Saturday, February 23, marks Bradley Manning’s 1,000th day in prison without a trial. In 2010, he was arrested for allegedly passing a trove of diplomatic cables and military reports to WikiLeaks, a nonprofit sunshine organization that publishes state secrets. Manning has been charged with everything from bringing discredit upon the armed forces to “aiding the enemy.” Much of his first year of confinement was spent in humiliating suicide watch and Prevention of Injury conditions.


The actions of Bradley Manning offer a moment to reflect on the meaning of secrecy in the information age. Regardless of one’s opinion of the young private (traitor or hero, disturbed or determined, ideological or idiotic), he put the entire secrecy apparatus to the test. Manning downloaded a perfect geologic slice of what we don’t know, and presented that information to the world. He took the catastrophic loss of “secret” information out of the theoretical and into the real world. He initiated the government secrecy industry’s worst-case scenario.

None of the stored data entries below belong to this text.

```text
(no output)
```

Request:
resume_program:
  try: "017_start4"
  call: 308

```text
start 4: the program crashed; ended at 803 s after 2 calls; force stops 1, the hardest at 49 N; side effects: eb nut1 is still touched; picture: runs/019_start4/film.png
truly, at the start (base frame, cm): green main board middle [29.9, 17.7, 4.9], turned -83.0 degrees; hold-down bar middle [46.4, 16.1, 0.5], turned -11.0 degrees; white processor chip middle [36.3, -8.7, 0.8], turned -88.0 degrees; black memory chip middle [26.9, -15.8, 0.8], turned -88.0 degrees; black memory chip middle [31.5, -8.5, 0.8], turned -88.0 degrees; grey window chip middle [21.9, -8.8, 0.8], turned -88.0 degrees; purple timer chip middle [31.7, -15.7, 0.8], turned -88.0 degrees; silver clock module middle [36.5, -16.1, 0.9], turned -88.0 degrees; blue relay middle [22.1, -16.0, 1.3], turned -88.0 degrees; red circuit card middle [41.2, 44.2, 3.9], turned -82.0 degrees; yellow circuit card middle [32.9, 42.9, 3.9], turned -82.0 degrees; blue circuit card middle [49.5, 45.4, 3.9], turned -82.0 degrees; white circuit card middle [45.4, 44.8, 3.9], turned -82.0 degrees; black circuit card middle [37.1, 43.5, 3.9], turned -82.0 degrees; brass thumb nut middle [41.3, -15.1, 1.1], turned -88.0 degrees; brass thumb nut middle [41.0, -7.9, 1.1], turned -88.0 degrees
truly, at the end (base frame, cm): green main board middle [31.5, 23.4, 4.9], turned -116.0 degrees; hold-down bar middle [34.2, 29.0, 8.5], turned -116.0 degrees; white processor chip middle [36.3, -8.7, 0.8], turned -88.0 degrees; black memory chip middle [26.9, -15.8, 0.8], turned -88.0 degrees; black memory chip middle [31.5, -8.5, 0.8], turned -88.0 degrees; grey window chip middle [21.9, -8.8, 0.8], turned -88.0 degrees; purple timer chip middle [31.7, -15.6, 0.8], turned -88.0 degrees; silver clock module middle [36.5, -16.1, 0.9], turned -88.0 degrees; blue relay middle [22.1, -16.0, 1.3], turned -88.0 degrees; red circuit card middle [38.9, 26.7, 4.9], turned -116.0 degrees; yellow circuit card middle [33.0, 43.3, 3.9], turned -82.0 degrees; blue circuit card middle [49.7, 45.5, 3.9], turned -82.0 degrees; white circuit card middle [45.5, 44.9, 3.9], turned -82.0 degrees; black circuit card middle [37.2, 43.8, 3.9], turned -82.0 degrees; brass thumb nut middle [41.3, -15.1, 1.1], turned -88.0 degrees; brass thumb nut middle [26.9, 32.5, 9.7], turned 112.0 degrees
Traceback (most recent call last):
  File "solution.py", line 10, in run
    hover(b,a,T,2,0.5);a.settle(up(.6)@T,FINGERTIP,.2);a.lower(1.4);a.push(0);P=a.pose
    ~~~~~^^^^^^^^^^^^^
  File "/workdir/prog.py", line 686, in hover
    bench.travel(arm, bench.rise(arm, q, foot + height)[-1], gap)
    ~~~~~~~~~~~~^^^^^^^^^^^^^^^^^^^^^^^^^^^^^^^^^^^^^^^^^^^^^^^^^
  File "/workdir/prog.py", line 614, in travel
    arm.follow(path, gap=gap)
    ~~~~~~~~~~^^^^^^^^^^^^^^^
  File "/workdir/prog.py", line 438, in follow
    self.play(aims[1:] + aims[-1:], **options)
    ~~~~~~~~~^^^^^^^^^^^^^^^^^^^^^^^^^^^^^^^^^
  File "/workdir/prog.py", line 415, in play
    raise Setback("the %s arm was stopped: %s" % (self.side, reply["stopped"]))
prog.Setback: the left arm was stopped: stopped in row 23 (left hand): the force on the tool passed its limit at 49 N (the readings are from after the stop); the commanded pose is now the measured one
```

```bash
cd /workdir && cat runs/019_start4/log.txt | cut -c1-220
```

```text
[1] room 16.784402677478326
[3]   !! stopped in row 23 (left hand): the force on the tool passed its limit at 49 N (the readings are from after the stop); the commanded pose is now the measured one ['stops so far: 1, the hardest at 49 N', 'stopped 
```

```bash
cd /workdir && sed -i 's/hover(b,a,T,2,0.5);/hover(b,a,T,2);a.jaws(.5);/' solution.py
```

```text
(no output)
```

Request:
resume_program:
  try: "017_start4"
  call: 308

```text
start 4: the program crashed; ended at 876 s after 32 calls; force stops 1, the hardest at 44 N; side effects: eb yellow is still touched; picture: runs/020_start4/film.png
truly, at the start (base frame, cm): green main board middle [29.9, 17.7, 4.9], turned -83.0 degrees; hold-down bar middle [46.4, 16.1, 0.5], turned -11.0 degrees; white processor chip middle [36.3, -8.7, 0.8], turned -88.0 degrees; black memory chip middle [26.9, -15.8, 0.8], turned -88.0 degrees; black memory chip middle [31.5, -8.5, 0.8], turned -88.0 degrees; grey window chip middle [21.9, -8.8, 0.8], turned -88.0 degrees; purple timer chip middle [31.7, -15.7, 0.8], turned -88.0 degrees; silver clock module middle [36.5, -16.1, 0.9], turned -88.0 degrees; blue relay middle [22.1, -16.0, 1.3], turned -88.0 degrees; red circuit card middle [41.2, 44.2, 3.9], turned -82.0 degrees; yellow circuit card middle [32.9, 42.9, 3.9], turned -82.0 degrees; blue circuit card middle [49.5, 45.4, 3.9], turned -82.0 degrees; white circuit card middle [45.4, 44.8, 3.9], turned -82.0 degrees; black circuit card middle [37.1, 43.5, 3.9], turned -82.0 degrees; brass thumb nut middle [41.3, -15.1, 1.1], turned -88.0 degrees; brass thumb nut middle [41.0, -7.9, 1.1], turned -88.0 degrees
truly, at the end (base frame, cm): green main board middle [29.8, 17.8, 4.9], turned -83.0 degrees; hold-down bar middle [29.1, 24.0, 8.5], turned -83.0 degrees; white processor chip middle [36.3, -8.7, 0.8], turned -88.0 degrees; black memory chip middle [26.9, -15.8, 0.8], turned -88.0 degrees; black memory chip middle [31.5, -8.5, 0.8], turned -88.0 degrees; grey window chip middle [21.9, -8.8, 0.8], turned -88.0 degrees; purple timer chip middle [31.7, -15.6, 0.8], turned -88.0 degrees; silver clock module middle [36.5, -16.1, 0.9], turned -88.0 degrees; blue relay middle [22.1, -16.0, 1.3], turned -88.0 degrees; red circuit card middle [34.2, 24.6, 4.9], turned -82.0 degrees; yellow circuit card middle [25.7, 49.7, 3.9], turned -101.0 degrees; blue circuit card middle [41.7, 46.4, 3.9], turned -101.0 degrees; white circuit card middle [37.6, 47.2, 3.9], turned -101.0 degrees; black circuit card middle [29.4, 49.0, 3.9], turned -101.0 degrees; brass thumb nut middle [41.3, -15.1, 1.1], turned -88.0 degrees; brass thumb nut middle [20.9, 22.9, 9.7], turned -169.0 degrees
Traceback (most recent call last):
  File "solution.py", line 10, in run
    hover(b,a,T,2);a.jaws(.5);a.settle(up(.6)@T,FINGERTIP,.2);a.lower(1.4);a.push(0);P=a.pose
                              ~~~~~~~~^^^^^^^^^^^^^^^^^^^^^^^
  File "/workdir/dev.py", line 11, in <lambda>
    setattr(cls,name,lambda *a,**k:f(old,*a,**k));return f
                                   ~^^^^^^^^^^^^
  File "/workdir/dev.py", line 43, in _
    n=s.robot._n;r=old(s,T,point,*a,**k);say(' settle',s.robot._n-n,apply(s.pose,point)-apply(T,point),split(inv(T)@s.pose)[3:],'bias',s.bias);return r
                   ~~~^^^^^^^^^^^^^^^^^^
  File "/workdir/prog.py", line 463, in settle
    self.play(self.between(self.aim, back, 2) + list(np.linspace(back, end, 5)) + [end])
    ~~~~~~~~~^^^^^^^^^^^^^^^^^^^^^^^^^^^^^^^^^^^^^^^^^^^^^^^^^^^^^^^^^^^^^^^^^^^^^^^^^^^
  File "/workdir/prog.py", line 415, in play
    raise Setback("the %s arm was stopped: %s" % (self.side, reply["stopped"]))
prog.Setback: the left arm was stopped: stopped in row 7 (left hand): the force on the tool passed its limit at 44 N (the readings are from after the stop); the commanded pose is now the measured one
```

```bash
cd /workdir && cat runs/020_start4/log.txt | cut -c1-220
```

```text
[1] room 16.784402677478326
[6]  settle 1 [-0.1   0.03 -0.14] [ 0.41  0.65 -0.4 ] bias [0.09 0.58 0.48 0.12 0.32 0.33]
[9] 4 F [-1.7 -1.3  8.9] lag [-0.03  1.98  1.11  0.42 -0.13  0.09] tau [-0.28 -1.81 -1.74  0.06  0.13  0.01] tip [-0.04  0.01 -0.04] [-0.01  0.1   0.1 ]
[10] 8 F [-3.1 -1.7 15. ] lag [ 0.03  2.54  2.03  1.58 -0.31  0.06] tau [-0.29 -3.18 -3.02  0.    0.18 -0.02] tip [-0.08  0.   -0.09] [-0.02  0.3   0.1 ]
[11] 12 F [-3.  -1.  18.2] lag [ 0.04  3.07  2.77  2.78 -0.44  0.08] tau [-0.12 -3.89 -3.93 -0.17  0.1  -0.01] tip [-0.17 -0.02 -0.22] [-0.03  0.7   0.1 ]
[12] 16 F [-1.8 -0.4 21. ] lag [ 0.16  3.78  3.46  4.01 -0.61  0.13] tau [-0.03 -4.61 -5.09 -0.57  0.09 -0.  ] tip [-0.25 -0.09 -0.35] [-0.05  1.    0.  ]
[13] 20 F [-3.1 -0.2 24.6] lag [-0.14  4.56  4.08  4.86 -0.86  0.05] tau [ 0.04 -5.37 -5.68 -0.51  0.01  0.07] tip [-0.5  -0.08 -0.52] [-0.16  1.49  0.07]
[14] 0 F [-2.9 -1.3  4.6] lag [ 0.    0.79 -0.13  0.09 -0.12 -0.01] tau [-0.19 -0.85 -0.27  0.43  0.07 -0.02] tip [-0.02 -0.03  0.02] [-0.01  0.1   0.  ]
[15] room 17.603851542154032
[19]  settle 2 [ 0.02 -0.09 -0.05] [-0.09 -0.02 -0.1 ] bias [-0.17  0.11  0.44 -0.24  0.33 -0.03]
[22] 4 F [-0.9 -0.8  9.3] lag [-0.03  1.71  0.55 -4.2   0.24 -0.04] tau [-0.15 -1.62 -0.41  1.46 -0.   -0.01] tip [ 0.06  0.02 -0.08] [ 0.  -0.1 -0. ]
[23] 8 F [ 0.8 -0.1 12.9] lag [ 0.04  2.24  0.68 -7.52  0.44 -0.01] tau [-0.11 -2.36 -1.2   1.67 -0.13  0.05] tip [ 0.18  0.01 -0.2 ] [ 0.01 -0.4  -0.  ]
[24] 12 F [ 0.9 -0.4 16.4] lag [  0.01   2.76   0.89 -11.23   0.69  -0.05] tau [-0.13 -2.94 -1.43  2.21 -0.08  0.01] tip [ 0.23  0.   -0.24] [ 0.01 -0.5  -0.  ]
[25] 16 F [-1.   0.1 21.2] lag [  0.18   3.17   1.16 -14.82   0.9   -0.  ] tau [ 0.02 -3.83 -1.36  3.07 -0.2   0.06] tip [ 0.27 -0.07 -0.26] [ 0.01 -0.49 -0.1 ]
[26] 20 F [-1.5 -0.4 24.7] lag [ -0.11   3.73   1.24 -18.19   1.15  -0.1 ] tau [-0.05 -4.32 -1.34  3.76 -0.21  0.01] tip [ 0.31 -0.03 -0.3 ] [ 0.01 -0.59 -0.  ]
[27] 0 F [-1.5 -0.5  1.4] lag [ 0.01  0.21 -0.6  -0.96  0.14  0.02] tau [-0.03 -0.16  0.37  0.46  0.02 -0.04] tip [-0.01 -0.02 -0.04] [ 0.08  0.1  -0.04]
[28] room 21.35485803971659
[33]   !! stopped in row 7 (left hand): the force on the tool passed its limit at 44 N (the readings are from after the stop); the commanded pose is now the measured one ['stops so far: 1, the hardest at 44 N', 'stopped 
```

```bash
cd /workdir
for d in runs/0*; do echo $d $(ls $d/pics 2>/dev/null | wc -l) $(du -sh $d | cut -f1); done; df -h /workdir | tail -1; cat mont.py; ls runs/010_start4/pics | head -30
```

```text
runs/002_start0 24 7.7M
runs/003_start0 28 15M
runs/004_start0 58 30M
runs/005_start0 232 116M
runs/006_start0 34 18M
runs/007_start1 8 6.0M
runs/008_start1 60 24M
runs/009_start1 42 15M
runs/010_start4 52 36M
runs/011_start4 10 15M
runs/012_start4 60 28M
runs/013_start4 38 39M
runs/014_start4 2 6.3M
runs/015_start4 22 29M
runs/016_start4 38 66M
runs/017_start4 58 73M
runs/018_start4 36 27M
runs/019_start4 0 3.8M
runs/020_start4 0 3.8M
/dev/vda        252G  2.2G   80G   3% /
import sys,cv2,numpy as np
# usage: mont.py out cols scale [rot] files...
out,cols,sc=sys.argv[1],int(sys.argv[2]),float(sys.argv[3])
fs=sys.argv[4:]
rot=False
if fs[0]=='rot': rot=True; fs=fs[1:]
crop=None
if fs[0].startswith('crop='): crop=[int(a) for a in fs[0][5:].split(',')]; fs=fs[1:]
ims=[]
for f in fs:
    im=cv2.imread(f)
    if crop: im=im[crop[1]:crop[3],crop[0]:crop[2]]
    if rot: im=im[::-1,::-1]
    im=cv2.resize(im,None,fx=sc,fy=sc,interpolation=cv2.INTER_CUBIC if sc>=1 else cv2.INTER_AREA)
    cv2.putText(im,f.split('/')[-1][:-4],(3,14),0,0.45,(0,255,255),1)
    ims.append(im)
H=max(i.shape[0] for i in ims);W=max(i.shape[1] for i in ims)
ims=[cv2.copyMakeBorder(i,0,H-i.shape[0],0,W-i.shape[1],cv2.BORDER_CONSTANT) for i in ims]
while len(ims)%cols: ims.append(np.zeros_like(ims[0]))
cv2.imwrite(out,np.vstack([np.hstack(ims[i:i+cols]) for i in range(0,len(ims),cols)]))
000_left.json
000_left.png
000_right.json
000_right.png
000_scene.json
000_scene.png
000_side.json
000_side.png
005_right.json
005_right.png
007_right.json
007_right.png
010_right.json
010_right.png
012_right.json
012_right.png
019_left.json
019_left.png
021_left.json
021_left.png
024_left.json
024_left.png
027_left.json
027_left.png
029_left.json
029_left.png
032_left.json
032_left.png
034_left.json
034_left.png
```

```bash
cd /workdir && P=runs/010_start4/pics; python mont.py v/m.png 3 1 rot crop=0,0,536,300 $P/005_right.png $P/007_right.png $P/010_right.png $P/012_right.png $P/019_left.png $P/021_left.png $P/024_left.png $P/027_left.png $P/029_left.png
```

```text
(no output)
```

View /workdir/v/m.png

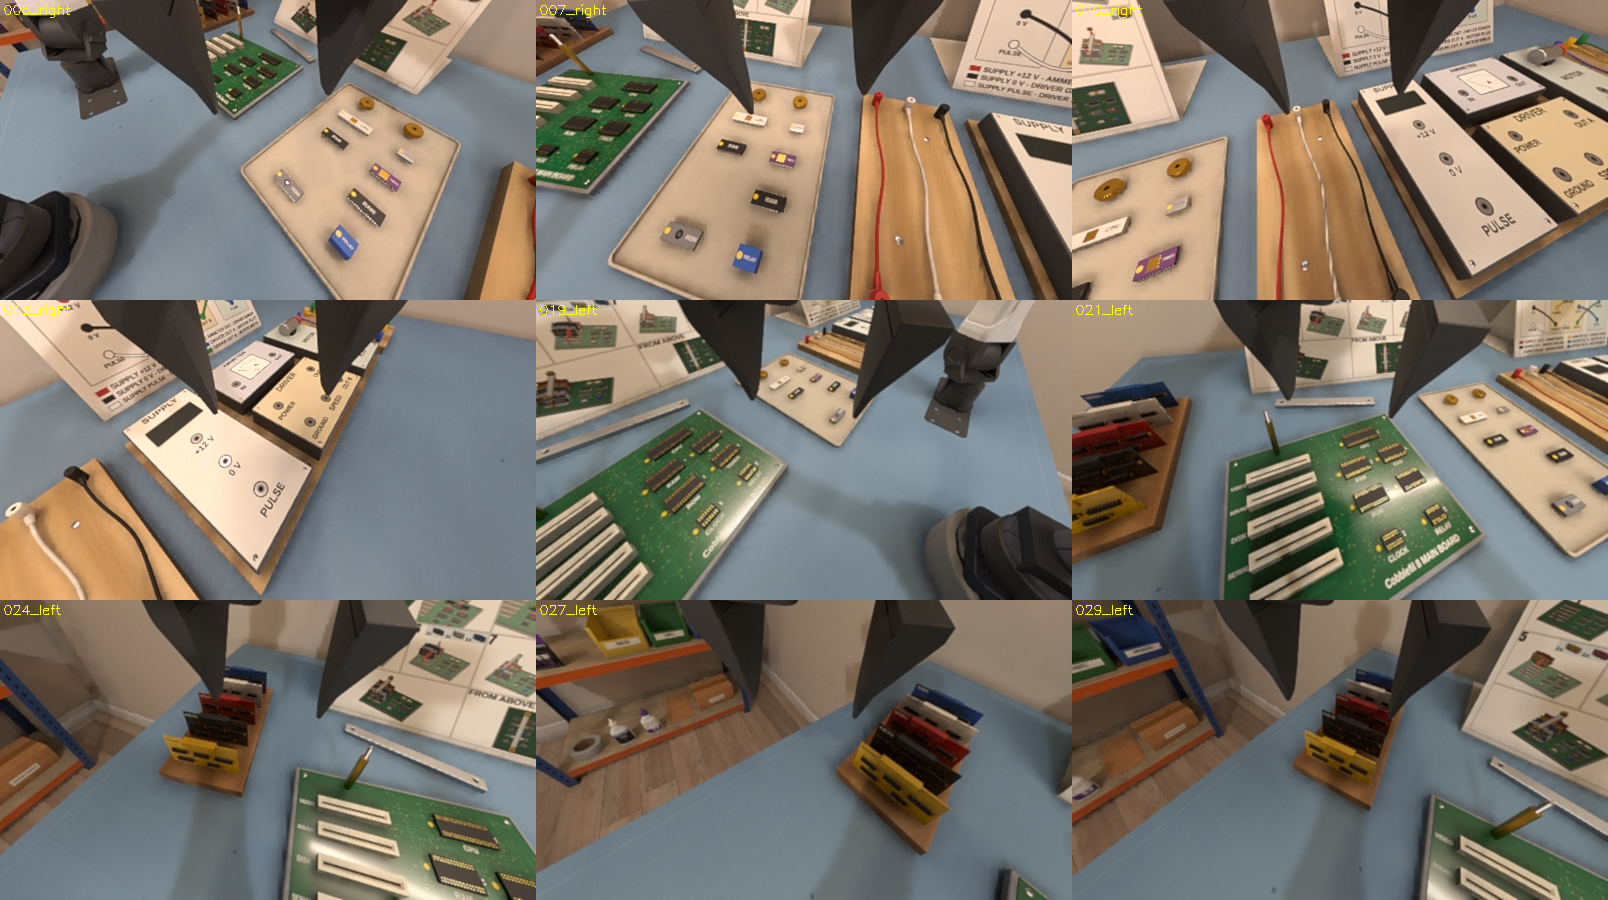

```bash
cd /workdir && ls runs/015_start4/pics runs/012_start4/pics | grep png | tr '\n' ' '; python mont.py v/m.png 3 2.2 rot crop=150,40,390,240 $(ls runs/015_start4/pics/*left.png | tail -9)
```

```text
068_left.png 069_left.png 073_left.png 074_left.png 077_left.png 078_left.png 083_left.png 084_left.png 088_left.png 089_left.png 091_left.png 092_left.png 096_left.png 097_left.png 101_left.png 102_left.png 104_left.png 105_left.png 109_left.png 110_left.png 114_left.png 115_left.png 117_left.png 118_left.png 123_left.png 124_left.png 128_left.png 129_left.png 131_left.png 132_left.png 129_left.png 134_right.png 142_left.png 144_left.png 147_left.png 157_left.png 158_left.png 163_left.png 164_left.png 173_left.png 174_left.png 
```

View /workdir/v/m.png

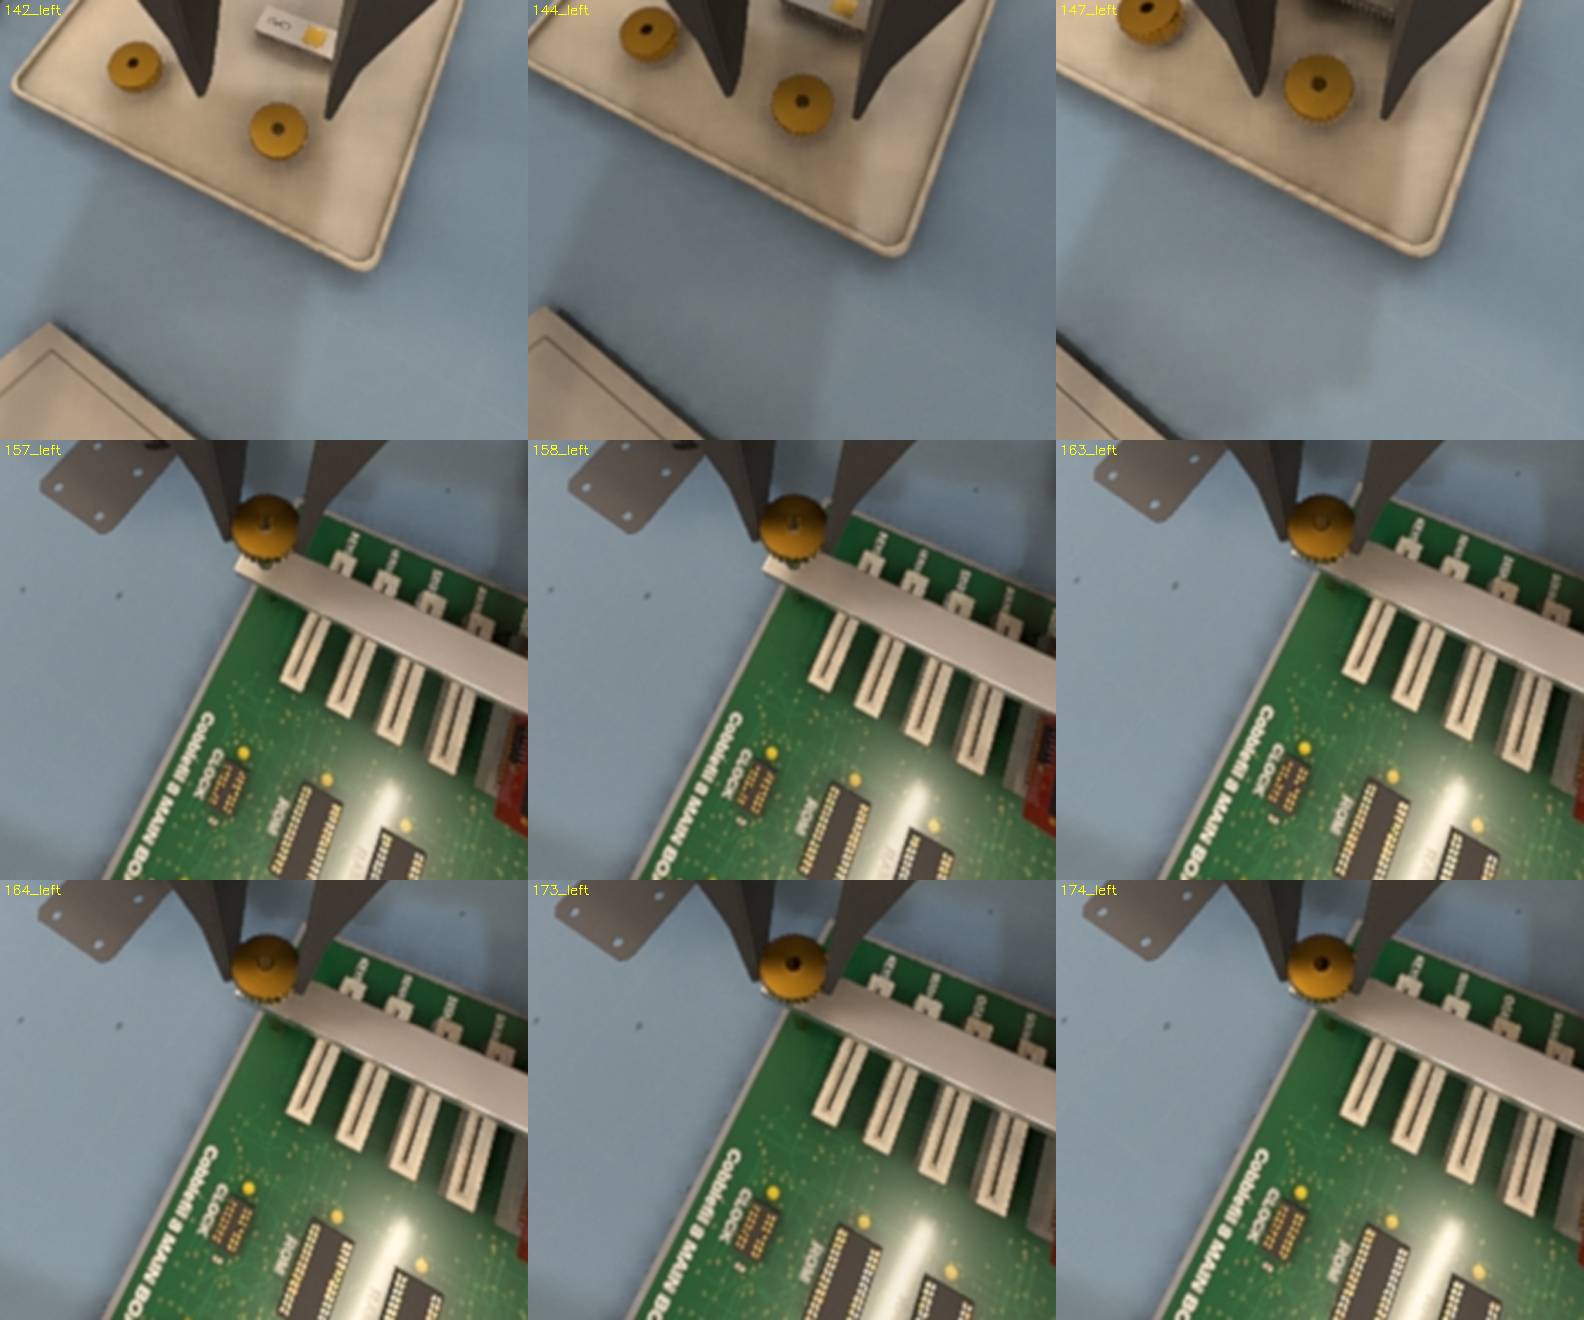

What is perhaps most astonishing is that the U.S. government had no substantive contingency plans or response mechanisms in place for such an event, aside from a shameful mistreatment of a harmless, if unwell, twenty-three year old. And though Manning’s actions have proven to be a black swan event, when one considers that 2.4 million people have access to sensitive material, coupled with the decisive societal shift away from privacy and toward openness and “oversharing,” it’s astonishing that we’re not seeing Manning-like incidents every day. Bradley Manning is also the true — and admirable — ideological case. He wasn’t cashing in. He wasn’t attempting to overthrow the Republic. He wasn’t blackmailed. He had no firsthand knowledge of torture. He wasn’t an agent for foreign intelligence. Instead, he released the information for the cause of openness itself.


It seems clear that what everyone expected to find in the diplomatic cables were unspeakable horrors committed by the tentacles of the U.S. government. It is therefore interesting that instead, most of what came to light was fairly laudable — a State Department that actually tries to do what it says it will do. Insofar as there were surprises, they typically came in the form missing puzzle pieces and instances of “I knew it!” A clear-eyed reading of much of the classified material suggests a more accountable government than WikiLeaks’s Julian Assange — or anyone, really — ever imagined.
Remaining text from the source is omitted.